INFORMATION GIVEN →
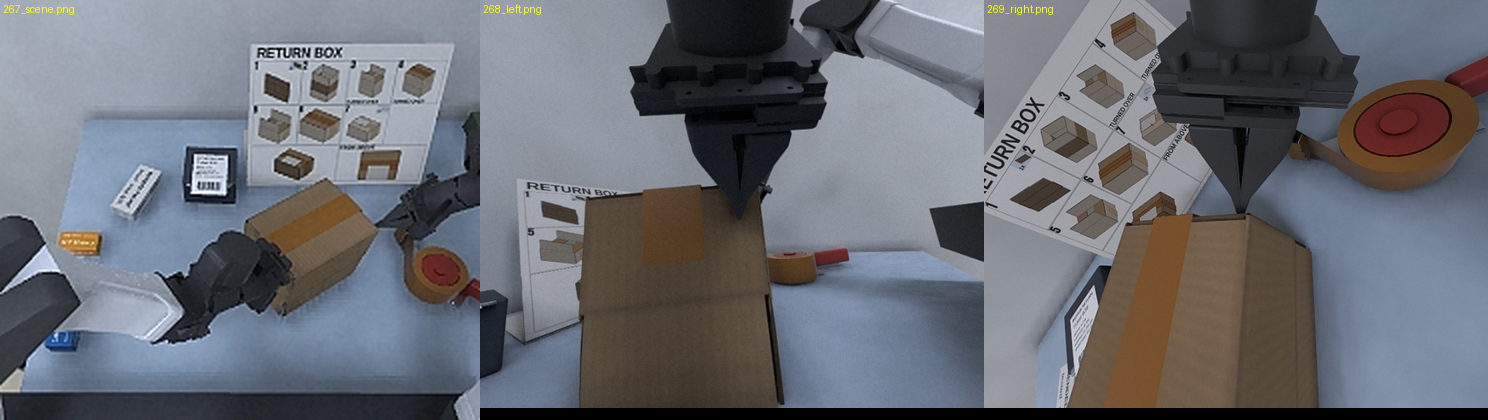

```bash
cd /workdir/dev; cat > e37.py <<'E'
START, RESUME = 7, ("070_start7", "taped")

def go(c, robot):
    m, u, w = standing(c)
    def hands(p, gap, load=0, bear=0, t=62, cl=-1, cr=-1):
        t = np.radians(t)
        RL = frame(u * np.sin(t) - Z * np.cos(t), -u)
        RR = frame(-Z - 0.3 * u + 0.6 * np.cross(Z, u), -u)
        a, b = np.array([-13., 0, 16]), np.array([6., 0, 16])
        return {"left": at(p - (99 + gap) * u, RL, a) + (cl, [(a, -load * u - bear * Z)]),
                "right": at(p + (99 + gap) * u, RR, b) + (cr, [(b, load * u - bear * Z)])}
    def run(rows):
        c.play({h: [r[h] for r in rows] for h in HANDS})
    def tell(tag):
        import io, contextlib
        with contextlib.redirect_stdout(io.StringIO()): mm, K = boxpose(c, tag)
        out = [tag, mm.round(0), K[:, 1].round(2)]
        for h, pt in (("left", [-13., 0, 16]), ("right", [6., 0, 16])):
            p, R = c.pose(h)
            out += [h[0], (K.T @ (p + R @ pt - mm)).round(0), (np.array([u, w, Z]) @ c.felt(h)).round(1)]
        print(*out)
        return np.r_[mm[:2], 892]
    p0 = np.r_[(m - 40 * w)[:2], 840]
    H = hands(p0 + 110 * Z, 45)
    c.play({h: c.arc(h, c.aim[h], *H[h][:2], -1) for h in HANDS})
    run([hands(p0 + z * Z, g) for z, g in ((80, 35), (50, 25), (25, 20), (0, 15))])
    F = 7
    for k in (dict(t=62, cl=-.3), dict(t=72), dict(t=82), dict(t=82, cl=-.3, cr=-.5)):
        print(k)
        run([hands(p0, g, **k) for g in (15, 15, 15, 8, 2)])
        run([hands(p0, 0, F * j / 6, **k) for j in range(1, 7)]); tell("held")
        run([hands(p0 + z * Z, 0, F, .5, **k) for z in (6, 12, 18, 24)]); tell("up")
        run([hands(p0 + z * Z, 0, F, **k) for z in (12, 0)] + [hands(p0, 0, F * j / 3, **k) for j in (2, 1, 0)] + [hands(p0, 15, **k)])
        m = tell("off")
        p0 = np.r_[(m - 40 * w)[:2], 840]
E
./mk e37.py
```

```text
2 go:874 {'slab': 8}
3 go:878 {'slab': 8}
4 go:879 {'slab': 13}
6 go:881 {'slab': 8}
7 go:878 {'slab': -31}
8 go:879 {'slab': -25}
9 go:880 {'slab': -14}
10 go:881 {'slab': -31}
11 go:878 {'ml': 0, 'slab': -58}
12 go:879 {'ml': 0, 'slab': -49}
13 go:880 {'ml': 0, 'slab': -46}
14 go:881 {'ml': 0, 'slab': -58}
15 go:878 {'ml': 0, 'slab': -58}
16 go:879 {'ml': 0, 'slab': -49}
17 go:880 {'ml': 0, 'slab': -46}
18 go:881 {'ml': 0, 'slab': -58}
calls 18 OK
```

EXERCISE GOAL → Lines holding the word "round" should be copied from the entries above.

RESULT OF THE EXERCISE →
        out = [tag, mm.round(0), K[:, 1].round(2)]
            out += [h[0], (K.T @ (p + R @ pt - mm)).round(0), (np.array([u, w, Z]) @ c.felt(h)).round(1)]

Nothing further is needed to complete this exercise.